The 6.2 in the Roadmaster worked fine with a 3,000 lb Coleman pop-up but fell flat on its face with the aerodynamics of a TT. Have run the numbers for a Cadillac Fleetwood conversion and am faced with the same thought process as you. My choices are a 6.5/4L80 with a center mount turbo (not enough room on the passenger side for a turbo plus plumbing) from a Hummer or van or a Dmax/4L80 combo.

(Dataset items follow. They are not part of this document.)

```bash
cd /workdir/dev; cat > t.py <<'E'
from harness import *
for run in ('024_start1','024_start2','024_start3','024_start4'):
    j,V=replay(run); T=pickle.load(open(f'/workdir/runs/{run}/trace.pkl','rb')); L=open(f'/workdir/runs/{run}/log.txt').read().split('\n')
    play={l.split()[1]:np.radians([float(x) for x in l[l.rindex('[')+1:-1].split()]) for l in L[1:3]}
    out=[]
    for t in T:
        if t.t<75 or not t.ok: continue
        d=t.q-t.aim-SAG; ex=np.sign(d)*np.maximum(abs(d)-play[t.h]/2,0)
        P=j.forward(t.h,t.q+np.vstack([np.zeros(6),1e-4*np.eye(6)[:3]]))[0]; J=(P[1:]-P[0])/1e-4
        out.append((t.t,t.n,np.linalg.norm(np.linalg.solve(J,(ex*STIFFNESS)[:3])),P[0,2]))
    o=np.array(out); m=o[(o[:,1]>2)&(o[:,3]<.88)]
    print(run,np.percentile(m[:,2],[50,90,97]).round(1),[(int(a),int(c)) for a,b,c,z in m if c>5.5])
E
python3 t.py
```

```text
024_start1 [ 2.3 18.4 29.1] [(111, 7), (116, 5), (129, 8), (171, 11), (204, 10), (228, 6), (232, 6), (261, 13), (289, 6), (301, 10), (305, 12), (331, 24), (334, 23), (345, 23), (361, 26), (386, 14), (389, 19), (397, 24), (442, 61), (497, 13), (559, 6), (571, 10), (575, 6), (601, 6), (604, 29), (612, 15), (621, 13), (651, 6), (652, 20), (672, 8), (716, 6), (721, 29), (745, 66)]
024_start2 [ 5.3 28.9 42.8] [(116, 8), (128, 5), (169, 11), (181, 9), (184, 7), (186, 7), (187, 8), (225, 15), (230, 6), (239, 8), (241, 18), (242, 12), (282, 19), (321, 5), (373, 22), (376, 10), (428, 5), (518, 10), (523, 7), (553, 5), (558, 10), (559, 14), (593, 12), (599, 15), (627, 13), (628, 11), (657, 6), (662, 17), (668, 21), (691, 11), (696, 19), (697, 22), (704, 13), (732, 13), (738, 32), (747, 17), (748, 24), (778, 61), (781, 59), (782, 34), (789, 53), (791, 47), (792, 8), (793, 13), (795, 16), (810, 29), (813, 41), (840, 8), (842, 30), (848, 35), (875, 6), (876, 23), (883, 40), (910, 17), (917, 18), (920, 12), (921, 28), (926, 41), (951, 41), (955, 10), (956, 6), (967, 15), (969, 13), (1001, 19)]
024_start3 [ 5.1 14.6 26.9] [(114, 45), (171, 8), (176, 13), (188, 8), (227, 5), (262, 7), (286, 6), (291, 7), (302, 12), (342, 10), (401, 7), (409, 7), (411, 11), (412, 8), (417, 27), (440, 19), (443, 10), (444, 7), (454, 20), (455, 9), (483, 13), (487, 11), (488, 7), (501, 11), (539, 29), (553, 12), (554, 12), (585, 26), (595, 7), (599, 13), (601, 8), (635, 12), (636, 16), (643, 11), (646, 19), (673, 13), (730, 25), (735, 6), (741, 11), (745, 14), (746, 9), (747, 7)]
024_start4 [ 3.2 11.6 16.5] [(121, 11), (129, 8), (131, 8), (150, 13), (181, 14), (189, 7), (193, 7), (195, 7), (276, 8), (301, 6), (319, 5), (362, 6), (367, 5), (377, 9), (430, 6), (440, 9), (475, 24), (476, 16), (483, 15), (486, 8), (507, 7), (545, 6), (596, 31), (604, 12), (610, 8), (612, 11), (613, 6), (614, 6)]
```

If I go the 6.5, it will be mechanical pump and standalone controller. This will be built from the ground up, using an AMG block and all the fun stuff. Due to the price, if I go with the Dmax, it will be a take out from a known good truck or Van. Any tranny guy worth his salt can make the 4L80 handle anything the Dmax can put out stock.

Looked at all the offerings from Europe and Asia and, while some looked good, parts availability and ease of installation brought me back to the GM diesels everytime. Size and weight wrote paid on the Cummins and the FlowerJoke was just wrong. The 6.5 with a mechanical pump is by far the most flexible conversion engine for these cars.

Don't worry about the weight. Both the 455 (and the 389 that was probably in it to start with) were very heavy engines to start with. The Roadmaster had a SBC in it and the 6.2 only dropped the front springs 1/2 inch.

The Bonnie used the same chassis as lots of commercial vehicles and your parts guy, or suspension guy can match weight and height on a set of springs for you straight from the books. You'll probably have to upgrade the brakes and would suggest the largest sway bars you can get, front and rear. The Roadie actually handled better after the diesel.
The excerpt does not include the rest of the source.